3. Em virtude dessa adesão, os quesitos em causa, apesar de serem inicialmente da iniciativa dos réus, passam a considerar-se propostos por ambas as partes.

4. Consequentemente, prosseguindo a perícia por iniciativa da autora, que para o efeito pagou o respectivo preparo, a mesma terá que ter por objecto: i) os quesitos que a autora formulou na sequência da notificação prevista no n.º 1 do artigo 578.º do CPC; ii) os quesitos inicialmente formulados pelos réus, aos quais a autora “aderiu”, nos termos do citado normativo.

Decisão Texto Integral: Acordam no Tribunal da Relação de Coimbra

I. Relatório
Na acção com processo sumário n.º 223/08.4TBSRE, que corre termos no Tribunal Judicial de Soure, dos quais foi extraída a presente certidão, onde é autora M (…) e réus J (…) e esposa, os réus requereram a realização de prova pericial, com indicação dos respectivos quesitos, tendo sido a referida prova admitida por despacho certificado a fls. 17, no qual foi determinada a notificação da autora para os efeitos do disposto no n.º 1 do artigo 578.º do CPC.
Na sequência da referida notificação, a autora veio «propor a ampliação do objecto da perícia apresentada pela parte adversa, para o que, em separado, apresenta os competentes quesitos».
Em 19.04.2010, foi proferido nos autos o seguinte despacho:
«Compulsados os autos verifica-se que a R., que solicitou a perícia ordenada nos autos, não efectuou o pagamento do respectivo preparo para despesas.
A consequência legal do não pagamento oportuno do preparo para despesas encontra-se prevista no artigo 45°/1-a do CCJ, não tendo o código qualquer previsão para notificação da parte faltosa para pagamento extemporâneo dos preparos.
Em consequência, não será a perícia realizada no tocante aos quesitos indicados pelo R.
Notifique.
Considerando que a A. pagou os preparos decorrentes da sua ampliação do pedido de perícia, notifique-a para informar se, não obstante, ainda pretende a realização da perícia apenas quanto aos quesitos por si indicados
Não se conformando, a autora interpôs recurso de apelação, no qual formula as conclusões que se sintetizam nestes termos:

1.ª A recorrente tem a seu cargo o ónus da prova dos factos constitutivos do direito que alega.

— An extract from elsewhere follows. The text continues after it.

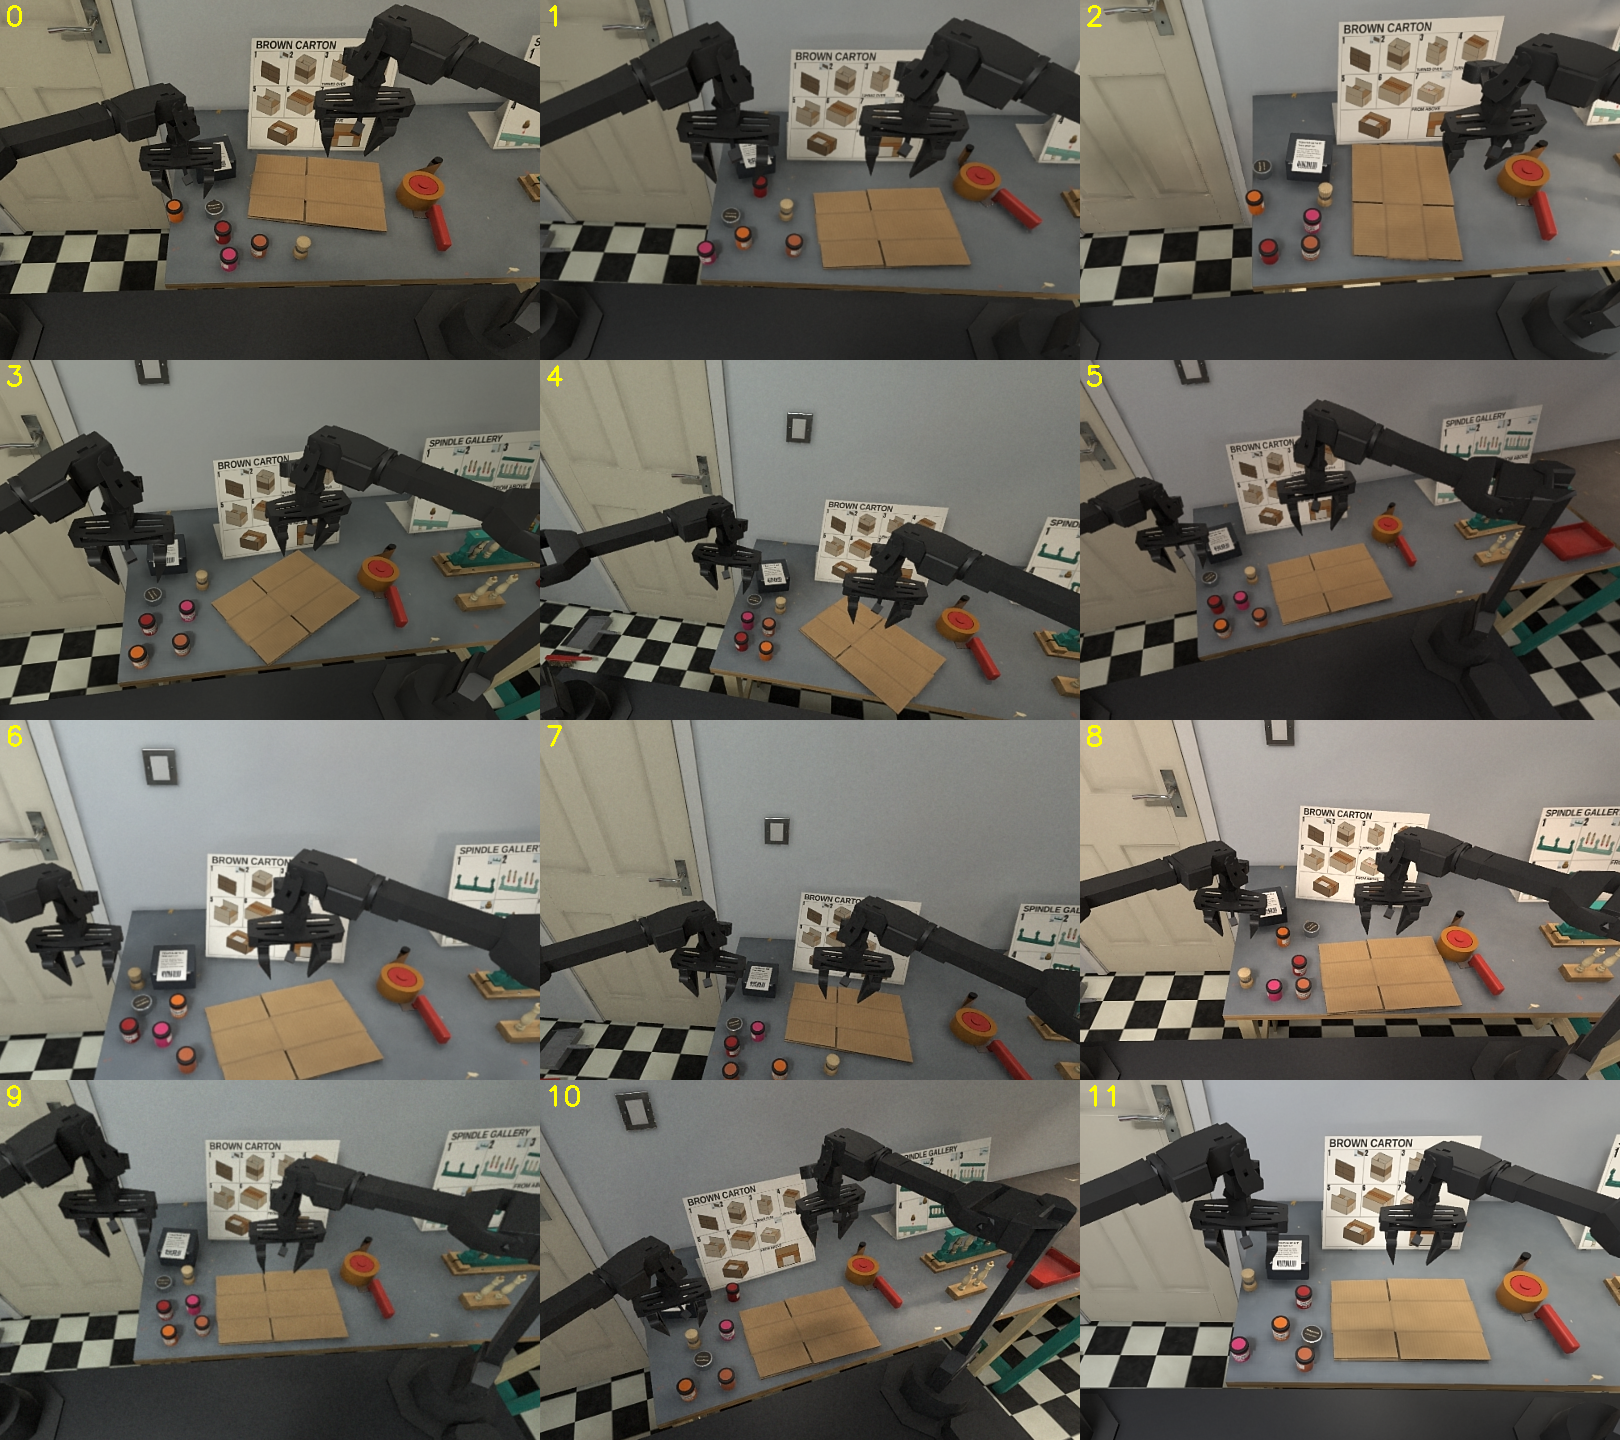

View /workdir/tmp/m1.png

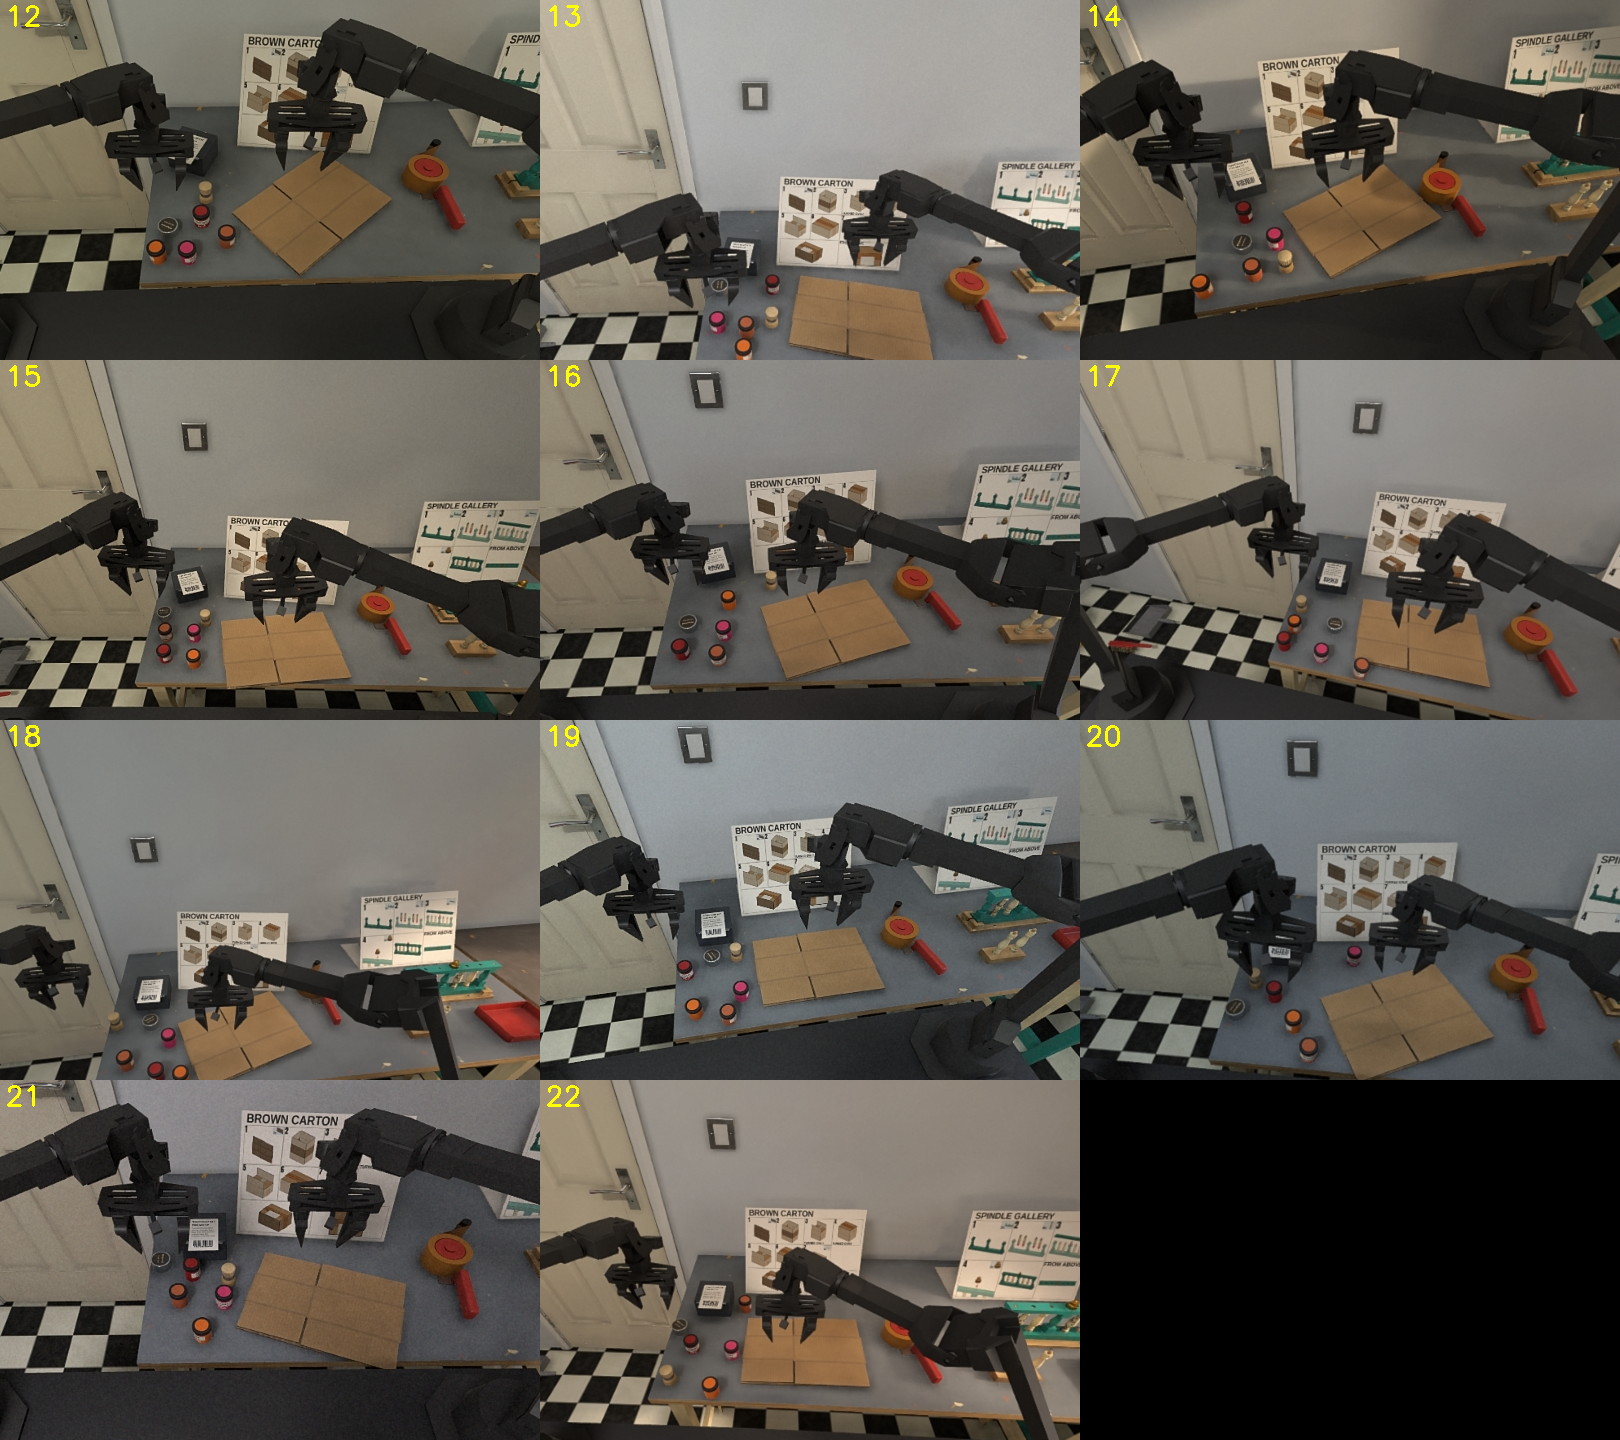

2.ª A recorrente acedeu ao teor do requerimento de prova pericial dos recorridos, que não se afigurou dilatório nem impertinente.

3.ª Quando foi notificada para os efeitos do disposto no n.º 1 do artigo 578.º do CPC, a recorrente aderiu aos quesitos formulados pelos recorridos, e requereu o aditamento ao objecto da perícia, apresentando quesitos adicionais.

4.º A recorrente não formulou os quesitos que já haviam sido apresentados pelos recorridos, porque tal formulação seria supérflua, na medida em que os mesmos já haviam sido aceites pelo tribunal.

5.ª Entretanto os recorridos optaram por não pagar o preparo, o que se configura como desistência, ainda que tácita, da perícia.

6.º Tal desistência implicava a anuência da recorrente, nos termos do artigo 576.º do CPC.

7.ª A desistência dos recorridos e o despacho que lhe deu acolhimento, frustram as legítimas expectativas da recorrente, que contava com os quesitos oferecidos pela parte contrária, e não os incluiu ela mesma, porque isso significaria praticar um acto inútil.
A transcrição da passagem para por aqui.